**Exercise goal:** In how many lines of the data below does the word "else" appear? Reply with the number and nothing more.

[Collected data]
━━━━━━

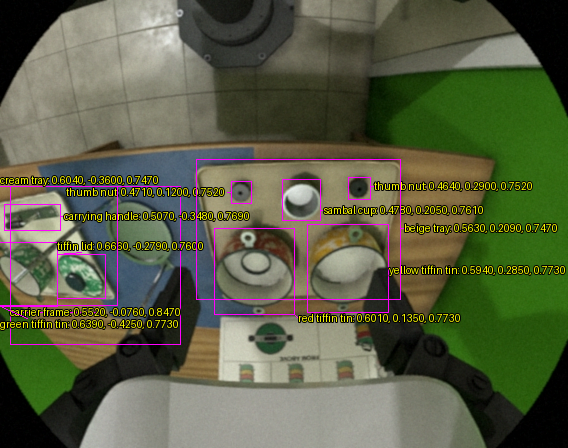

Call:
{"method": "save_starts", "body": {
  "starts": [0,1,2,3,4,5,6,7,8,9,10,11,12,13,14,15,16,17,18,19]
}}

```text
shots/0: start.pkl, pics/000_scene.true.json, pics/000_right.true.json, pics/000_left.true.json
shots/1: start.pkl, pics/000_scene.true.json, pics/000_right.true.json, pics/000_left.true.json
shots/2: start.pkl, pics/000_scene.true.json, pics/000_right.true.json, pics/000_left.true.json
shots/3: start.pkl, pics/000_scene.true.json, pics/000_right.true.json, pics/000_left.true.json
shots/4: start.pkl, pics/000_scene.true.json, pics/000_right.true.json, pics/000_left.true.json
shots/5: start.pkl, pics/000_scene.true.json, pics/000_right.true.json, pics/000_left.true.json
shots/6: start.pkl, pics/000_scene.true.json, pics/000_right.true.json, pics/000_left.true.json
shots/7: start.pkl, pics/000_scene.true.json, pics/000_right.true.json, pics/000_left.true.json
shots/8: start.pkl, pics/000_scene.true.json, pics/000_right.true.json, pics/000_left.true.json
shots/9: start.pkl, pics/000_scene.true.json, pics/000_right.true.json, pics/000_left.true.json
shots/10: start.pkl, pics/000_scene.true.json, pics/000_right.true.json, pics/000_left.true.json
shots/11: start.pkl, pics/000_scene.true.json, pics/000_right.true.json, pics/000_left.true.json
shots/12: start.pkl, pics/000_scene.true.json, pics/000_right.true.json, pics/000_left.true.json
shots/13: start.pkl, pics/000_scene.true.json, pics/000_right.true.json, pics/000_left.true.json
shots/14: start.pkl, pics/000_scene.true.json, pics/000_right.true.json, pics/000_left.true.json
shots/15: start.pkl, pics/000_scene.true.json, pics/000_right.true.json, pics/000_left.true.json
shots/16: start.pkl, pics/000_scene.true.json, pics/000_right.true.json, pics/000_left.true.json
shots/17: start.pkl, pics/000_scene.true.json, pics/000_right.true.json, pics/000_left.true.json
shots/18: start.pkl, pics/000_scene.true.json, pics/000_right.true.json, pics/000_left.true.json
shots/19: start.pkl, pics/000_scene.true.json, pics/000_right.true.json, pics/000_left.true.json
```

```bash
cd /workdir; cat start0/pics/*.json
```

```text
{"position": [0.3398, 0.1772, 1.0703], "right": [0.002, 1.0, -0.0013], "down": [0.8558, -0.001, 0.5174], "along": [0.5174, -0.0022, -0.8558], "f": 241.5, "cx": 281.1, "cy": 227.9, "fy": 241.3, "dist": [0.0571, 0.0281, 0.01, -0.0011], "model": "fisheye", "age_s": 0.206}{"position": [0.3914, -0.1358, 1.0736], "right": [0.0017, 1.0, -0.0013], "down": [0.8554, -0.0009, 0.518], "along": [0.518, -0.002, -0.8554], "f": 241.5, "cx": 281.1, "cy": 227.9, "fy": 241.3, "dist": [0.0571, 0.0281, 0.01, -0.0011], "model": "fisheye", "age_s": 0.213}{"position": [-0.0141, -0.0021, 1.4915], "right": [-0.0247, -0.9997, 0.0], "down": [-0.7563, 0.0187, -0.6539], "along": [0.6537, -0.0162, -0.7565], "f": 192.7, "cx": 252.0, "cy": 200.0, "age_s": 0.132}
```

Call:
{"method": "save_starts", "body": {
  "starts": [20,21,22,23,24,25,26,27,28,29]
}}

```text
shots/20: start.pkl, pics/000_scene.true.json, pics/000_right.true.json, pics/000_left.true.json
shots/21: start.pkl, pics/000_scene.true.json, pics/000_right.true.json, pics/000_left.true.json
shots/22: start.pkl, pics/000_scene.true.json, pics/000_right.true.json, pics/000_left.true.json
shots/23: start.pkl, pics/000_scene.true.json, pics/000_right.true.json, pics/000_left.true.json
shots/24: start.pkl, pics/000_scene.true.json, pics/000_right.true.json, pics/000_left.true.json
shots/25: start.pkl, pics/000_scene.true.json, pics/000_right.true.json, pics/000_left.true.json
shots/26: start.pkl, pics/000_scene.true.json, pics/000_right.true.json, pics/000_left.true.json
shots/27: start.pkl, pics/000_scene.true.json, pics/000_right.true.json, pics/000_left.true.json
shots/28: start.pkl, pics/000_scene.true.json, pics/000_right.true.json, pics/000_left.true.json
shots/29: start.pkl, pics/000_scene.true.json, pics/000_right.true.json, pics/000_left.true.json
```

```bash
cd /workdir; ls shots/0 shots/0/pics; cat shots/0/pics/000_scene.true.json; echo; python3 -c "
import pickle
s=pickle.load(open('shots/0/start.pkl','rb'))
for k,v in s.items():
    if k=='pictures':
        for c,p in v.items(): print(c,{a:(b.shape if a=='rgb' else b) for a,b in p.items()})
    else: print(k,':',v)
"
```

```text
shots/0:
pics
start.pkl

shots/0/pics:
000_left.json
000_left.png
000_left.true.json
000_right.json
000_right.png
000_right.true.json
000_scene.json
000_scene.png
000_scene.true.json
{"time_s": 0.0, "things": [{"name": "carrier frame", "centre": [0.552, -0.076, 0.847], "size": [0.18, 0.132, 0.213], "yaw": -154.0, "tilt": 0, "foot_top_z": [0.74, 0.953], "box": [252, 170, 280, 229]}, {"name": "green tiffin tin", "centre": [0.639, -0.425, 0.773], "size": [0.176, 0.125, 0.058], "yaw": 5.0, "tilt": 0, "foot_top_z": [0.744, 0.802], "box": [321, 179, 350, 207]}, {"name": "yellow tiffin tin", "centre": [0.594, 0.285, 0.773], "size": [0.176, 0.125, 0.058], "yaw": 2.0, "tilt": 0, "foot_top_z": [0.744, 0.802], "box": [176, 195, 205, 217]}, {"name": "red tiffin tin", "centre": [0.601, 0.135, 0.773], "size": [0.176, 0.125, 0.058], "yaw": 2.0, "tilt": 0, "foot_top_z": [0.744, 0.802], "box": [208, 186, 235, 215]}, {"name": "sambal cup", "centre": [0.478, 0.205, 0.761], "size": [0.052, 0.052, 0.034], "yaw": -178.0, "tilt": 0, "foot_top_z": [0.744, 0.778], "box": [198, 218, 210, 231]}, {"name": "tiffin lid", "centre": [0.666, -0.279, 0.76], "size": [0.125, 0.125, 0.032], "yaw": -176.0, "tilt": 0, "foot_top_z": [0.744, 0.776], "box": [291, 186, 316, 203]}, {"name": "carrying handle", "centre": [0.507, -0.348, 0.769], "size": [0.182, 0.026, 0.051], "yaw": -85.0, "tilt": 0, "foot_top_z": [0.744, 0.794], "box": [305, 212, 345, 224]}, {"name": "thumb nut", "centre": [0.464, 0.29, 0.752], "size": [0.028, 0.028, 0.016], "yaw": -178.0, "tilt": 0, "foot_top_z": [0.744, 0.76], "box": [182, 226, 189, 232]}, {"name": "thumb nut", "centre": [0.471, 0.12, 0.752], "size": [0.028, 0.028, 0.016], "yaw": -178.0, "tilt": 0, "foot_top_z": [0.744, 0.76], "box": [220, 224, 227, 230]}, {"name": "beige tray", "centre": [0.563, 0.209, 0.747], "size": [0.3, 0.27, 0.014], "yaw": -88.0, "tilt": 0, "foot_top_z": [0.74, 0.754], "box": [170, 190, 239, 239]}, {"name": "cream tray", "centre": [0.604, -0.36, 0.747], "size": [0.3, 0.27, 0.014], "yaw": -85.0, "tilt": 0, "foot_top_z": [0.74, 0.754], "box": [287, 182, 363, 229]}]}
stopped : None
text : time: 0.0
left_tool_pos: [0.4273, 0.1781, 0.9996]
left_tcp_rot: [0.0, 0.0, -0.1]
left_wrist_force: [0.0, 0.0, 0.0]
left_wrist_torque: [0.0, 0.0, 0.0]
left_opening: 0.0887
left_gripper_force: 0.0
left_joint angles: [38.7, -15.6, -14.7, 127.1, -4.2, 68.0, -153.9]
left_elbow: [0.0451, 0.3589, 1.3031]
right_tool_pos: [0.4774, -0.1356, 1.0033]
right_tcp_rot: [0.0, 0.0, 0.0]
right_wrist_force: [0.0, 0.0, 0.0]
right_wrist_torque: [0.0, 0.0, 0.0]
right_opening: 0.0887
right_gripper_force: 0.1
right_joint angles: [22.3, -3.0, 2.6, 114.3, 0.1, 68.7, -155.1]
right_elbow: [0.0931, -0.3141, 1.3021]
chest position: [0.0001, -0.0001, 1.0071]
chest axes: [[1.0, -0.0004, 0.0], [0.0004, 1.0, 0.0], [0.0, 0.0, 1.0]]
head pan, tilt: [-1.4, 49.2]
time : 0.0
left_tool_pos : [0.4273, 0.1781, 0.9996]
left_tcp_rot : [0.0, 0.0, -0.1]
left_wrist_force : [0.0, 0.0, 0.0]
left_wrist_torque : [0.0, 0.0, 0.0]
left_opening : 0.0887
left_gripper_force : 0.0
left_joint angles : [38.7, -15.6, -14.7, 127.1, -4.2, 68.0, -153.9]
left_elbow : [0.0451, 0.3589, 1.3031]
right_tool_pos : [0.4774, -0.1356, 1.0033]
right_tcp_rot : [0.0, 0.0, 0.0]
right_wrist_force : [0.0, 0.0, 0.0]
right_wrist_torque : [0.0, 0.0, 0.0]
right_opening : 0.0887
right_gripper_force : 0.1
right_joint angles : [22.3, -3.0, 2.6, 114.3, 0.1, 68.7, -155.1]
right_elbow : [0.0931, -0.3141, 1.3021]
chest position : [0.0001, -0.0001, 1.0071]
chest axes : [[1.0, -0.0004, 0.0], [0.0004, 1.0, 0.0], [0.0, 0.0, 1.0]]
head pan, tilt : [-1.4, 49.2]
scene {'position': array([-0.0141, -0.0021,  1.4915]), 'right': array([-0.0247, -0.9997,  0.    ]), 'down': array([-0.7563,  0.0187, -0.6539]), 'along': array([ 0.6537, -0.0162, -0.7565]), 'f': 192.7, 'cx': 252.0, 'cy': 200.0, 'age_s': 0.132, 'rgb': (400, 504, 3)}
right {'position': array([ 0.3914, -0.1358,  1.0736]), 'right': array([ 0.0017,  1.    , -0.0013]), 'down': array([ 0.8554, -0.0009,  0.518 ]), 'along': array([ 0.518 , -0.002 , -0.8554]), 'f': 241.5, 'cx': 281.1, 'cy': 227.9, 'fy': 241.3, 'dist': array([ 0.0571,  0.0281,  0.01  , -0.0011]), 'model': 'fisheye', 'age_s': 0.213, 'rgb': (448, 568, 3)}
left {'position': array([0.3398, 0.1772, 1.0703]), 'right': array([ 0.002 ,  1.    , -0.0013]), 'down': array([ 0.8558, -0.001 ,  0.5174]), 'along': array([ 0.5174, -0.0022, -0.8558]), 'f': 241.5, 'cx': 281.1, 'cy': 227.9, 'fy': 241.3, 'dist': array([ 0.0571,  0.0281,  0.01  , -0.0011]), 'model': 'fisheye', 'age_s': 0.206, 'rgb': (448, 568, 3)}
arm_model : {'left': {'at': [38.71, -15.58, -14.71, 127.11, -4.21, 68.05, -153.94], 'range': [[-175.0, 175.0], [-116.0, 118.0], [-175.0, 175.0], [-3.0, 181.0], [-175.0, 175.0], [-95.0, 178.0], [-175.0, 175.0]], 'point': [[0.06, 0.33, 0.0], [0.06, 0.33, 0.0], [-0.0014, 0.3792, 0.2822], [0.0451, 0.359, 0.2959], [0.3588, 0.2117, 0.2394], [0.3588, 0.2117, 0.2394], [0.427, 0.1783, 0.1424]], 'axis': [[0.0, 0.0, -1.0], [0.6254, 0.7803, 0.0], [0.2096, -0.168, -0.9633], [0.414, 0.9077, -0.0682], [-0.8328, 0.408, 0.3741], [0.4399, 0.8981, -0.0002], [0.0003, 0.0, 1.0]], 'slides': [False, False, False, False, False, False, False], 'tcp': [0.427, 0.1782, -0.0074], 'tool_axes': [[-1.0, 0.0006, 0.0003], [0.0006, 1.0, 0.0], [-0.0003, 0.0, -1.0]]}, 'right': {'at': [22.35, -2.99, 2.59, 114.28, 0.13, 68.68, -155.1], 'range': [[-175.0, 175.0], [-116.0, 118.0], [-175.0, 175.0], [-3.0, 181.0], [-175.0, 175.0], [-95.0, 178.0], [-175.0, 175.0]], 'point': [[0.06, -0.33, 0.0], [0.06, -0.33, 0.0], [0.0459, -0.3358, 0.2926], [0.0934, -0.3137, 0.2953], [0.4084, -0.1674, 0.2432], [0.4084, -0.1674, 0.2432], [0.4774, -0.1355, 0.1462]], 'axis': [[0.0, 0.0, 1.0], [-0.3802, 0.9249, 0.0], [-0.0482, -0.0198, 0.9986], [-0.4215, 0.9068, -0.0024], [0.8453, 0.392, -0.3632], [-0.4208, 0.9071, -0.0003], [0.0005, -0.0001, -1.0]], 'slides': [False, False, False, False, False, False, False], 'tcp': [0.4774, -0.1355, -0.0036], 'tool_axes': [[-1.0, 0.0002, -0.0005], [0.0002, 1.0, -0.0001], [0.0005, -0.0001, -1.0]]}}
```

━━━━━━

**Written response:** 2